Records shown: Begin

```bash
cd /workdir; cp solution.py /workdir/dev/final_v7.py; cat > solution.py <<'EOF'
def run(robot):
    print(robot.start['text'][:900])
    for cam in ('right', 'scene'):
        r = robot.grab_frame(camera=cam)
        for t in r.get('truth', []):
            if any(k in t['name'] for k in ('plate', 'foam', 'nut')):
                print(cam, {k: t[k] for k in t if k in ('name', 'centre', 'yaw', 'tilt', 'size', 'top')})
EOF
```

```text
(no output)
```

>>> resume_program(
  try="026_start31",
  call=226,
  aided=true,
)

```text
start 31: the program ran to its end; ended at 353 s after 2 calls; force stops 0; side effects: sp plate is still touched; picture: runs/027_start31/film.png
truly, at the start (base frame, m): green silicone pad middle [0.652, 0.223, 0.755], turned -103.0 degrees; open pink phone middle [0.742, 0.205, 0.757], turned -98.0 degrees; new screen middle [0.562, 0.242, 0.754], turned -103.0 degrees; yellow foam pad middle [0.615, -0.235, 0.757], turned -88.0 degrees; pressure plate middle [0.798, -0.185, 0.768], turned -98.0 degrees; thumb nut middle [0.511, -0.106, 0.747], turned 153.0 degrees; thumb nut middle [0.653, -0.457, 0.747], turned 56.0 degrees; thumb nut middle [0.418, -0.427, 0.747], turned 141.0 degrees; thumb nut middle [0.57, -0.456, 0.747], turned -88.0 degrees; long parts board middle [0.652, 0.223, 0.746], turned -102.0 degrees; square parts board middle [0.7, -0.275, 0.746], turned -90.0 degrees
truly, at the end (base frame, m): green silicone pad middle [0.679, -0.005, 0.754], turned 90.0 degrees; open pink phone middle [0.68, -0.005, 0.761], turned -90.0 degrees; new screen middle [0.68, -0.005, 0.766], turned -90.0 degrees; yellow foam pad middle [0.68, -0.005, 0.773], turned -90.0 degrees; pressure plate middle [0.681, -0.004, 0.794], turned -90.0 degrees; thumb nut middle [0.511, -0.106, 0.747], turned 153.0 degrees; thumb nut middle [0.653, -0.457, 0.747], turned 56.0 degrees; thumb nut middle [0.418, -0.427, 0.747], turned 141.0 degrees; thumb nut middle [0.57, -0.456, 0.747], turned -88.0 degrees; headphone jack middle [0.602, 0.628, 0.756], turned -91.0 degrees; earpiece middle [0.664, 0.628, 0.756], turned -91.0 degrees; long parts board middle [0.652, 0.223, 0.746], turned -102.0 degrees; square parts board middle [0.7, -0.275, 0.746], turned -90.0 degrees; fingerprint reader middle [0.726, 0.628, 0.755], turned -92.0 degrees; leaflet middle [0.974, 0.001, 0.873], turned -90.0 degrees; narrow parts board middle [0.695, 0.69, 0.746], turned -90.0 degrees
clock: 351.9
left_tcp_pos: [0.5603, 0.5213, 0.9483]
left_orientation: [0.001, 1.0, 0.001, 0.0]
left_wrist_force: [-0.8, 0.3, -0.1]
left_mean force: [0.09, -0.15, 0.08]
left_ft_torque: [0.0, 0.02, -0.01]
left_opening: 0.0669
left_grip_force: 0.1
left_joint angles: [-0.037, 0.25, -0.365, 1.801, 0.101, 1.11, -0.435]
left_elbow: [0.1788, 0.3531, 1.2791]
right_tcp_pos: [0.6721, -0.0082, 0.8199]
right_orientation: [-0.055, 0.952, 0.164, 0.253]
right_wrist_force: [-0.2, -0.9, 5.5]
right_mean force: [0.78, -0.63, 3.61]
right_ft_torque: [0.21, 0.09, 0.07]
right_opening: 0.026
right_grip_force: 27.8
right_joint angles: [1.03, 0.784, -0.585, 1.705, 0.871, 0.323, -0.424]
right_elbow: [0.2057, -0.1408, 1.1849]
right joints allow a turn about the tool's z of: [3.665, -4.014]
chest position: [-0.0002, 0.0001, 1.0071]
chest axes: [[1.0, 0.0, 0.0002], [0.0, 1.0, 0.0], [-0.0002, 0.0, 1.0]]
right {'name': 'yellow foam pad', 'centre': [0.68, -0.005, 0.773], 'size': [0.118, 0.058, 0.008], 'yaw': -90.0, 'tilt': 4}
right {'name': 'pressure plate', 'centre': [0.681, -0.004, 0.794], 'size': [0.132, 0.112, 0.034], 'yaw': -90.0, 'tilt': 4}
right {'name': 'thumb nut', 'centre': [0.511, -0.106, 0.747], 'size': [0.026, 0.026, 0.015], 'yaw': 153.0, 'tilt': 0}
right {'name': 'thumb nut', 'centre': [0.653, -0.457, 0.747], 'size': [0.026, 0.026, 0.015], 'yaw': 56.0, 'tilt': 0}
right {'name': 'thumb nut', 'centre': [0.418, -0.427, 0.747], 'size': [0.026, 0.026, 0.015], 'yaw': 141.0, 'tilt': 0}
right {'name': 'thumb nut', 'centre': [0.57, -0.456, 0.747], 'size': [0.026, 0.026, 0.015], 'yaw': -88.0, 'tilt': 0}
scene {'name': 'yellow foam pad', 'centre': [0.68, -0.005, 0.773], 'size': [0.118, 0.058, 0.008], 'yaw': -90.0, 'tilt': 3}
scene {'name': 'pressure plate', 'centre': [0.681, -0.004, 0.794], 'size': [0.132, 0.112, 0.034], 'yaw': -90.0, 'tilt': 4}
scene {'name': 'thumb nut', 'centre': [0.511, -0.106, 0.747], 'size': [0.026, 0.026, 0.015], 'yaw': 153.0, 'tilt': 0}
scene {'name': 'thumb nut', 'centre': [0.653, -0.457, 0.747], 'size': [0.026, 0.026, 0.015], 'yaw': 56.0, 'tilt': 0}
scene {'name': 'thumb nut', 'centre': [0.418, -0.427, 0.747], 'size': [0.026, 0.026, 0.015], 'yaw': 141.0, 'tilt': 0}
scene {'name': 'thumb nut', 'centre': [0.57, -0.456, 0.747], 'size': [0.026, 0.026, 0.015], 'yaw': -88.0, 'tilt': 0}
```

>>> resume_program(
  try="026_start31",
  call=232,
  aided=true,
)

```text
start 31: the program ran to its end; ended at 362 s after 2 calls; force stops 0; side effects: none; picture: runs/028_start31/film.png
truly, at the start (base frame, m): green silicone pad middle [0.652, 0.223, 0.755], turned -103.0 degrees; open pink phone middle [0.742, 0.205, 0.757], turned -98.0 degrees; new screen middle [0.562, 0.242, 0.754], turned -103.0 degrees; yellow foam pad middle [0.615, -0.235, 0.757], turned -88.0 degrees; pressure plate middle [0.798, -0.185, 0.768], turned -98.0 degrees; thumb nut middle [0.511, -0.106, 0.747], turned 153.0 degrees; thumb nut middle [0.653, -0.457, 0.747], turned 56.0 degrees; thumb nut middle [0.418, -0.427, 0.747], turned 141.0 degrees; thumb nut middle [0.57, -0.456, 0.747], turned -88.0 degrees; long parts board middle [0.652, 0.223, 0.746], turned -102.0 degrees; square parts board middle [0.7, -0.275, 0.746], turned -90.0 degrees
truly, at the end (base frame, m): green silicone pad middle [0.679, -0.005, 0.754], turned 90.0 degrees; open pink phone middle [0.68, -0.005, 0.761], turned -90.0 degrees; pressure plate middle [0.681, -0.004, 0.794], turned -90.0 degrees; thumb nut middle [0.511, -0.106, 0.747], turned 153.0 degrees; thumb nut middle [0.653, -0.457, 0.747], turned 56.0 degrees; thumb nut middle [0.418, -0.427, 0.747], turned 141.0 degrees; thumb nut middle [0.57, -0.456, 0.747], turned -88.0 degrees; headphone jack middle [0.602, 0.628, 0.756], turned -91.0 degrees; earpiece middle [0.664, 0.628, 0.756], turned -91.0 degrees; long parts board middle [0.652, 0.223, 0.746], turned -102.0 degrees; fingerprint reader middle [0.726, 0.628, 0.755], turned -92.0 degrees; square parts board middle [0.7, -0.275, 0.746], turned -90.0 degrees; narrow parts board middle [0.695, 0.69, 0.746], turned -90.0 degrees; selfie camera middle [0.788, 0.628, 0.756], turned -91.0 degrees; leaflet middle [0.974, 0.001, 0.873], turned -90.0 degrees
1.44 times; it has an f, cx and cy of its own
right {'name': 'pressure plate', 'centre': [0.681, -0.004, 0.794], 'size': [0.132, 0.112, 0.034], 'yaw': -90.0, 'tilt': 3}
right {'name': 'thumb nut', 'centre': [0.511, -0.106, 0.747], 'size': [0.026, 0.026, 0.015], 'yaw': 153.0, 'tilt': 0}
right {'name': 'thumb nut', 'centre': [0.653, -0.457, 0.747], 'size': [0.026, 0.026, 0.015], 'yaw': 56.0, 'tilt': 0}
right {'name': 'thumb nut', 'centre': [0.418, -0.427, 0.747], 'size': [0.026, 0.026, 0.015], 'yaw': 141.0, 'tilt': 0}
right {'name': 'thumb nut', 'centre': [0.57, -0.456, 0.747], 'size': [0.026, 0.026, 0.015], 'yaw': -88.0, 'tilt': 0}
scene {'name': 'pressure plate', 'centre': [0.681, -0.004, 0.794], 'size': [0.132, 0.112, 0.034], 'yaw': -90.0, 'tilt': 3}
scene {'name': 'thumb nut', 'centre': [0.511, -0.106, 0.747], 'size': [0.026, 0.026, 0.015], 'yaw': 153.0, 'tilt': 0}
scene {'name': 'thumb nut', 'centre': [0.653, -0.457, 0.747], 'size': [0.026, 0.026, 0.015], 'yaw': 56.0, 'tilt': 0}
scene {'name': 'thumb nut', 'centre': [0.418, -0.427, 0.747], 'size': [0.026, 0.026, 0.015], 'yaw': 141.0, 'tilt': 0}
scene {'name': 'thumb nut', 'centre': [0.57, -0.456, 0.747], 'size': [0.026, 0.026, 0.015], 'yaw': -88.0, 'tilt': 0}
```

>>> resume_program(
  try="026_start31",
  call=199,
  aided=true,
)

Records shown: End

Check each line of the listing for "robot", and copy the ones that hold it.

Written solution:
def run(robot):
    print(robot.start['text'][:900])
        r = robot.grab_frame(camera=cam)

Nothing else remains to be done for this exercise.